I love making soup, it’s very easy & satisfying as you can make lots with little effort. You can combine it with quinoa, rice, bread, …  to have a very filling main meal. Every season has its distinct vegetables to enjoy different types of soup all year round. I often just use one or two different veggies in a recipe and don’t even bother to use broth. I prefer to use spices, such as turmeric, cumin, paprika and Herbamare salt & black pepper as well as fresh herbs to bring out the taste of the veggies.

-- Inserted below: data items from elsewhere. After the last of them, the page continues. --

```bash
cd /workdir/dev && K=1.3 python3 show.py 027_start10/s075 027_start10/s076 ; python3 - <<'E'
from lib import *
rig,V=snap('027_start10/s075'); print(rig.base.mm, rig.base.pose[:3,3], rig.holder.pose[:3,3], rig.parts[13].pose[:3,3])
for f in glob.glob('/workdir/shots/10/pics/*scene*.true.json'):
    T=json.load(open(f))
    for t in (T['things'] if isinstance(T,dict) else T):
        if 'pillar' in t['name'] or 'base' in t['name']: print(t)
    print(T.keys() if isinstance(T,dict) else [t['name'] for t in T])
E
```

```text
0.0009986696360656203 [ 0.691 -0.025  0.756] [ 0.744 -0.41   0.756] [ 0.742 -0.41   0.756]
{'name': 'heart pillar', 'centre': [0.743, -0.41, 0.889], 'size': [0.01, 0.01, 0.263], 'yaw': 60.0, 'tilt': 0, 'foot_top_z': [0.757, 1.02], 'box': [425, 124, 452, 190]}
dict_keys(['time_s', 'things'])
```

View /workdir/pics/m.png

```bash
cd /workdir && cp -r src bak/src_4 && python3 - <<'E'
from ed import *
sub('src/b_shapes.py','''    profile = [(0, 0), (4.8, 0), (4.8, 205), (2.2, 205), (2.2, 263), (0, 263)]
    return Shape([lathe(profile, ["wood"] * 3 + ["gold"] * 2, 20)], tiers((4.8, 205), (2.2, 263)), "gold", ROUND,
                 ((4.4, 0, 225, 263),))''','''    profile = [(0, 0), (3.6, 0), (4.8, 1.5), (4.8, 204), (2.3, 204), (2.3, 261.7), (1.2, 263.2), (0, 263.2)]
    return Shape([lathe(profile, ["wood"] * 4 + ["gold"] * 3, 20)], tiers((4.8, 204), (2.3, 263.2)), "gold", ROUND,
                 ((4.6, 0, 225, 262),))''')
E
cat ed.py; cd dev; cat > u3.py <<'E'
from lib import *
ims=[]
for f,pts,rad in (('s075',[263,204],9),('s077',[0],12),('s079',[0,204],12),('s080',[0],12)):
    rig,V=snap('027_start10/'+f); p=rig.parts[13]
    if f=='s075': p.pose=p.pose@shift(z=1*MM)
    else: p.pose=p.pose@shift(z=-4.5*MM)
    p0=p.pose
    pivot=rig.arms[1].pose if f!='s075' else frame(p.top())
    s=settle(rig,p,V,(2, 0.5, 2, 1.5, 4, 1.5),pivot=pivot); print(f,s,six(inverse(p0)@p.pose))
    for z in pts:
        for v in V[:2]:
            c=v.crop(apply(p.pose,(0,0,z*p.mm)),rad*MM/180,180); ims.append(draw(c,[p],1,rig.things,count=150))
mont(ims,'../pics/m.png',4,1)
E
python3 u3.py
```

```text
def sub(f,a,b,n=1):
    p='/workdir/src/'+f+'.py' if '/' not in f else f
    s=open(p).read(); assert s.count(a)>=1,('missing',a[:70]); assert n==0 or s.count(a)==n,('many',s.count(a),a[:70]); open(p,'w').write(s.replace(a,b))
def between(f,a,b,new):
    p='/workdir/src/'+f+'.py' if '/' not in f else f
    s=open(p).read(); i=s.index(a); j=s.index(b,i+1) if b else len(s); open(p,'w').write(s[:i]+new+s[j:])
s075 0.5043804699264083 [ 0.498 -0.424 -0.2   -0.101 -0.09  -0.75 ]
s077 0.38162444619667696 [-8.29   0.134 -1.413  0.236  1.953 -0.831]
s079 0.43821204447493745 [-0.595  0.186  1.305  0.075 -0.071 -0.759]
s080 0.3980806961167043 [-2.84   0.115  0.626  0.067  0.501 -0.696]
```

If like me, you always make way too much soup, then surely don’t hesitate to freeze the left-overs in portion sizes to have some nice food readily available to take to your work or for some other good reason.

This recipe is for approximately 10 servings & ready in ~35 minutes

Ingredients

  • 1 kg chopped pumpkin
  • 1 kg carrots
  • 1 piece of fresh ginger
  • 250ml Provamel Bio Soya Cuisine cream or coconut milk
  • 3 l (filtered) water
  • 70 g vegetable stock powder (to taste/ optional)
  • Fresh coriander
  • Black pepper & Herbamare/ Sea or Himalaya salt

Pumpkin carrot soup

Preparation
Cut the pumpkin and carrots into cubes. Peel the ginger and cut it into pieces or grate it.
Place all vegetables in a large pot. Add the water and bring to the boil.
Add the stock powder. Let it simmer on low heat until the vegetables are tender.
Remove the pan from the heat source and mix the soup with a blender.
Season with pepper & salt. Add the Soya Cuisine cream or coconut milk and stir well & let it simmer a little longer. Finish with a few coriander leaves.

TIP
If you buy organic produce, you can leave the skin of the pumpkin & carrots on (less work!), just make sure to wash them well (optional: use a vegetable brush).